RWS launches AI translation tool to challenge DeepL
RWS has launched Language Weaver Pro, a new artificial intelligence translation model developed with Cohere.
The company says it is designed for businesses and public sector organisations handling business-critical content. Internal benchmarking, according to RWS, placed it ahead of DeepL and Gemini in 31 of the 32 languages tested.
RWS describes Language Weaver Pro as a model with more than 100 billion parameters and says it is the largest dedicated translation model in production. It was built for translation work in which accuracy, fluency and data handling face close scrutiny, particularly in regulated environments and in content carrying commercial or legal risk.
According to RWS, the benchmarking combined human and automated testing. It covered sentence- and paragraph-level datasets, including factual text and marketing material, which can be harder for machine translation systems because of tone, phrasing and cultural references.
The launch comes as translation providers and artificial intelligence companies compete to position their tools for workplace use rather than consumer applications. For many large organisations, translation software is increasingly tied to compliance, internal knowledge systems and customer communications, increasing the importance of security controls and consistency across languages.

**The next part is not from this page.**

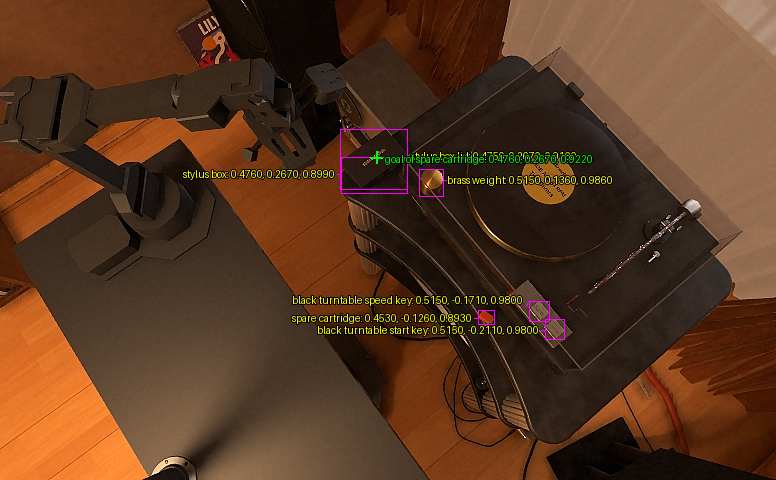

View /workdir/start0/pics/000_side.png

Language Weaver Pro is part of RWS's Language Intelligence offering, which combines multilingual artificial intelligence models, translation expertise and secure language technology. It is also integrated into the company's Trados portfolio, used by linguists and localisation teams.
Ben Faes, Chief Executive of RWS, said the product is intended to address a gap in the market.
"Most AI translation speaks the language but misses the meaning. Language Weaver Pro closes that gap - it's the first AI translation solution built to understand not just words, but culture, context and compliance," Faes said.
Cohere, which worked with RWS on the model, focuses on artificial intelligence systems for corporate customers, with an emphasis on data control and deployment options. The partnership reflects a broader trend of software and services groups combining specialist language assets with foundation model providers to build tools for narrower business uses.
Benchmark claims
RWS did not publish detailed scoring data in the launch material, but said Language Weaver Pro ranked first in 31 of 32 languages in its tests. It also said the model delivered higher translation quality than competing tools on both short and longer passages.
This matters because paragraph-level translation can reveal weaknesses that do not appear in isolated sentence tests. Systems may translate individual lines correctly but still lose meaning, register or context when handling connected text, particularly in sectors such as marketing, law, life sciences and government communications.
RWS has long operated in localisation, translation and intellectual property support, and the launch shows its effort to link its linguistic services more closely with artificial intelligence products. The company says its wider language technology draws on decades of linguistic expertise as well as a network of specialists and data professionals.
Enterprise focus
The focus on business and government users also highlights a central commercial question for artificial intelligence vendors: whether customers will pay a premium for tools tailored to specialist tasks. Generic models can often handle translation reasonably well, but organisations in regulated or sensitive sectors may want stronger audit, governance and privacy controls, along with less tolerance for factual or tonal errors.
For Cohere, the partnership is another example of its technology being used in a defined enterprise workflow rather than as a general-purpose chatbot. Its management has argued that corporate adoption will depend not only on model quality but also on whether systems reflect how organisations communicate across departments, markets and legal jurisdictions.
Aidan Gomez, chief executive and co-founder of Cohere, said: "RWS is pushing the boundaries of what's possible in enterprise translation. By building on Cohere's secure frontier AI technology, they can capture meaning, nuance, and context across languages in a way that reflects how people and businesses actually communicate. High-quality translation is essential infrastructure for global businesses operating across borders."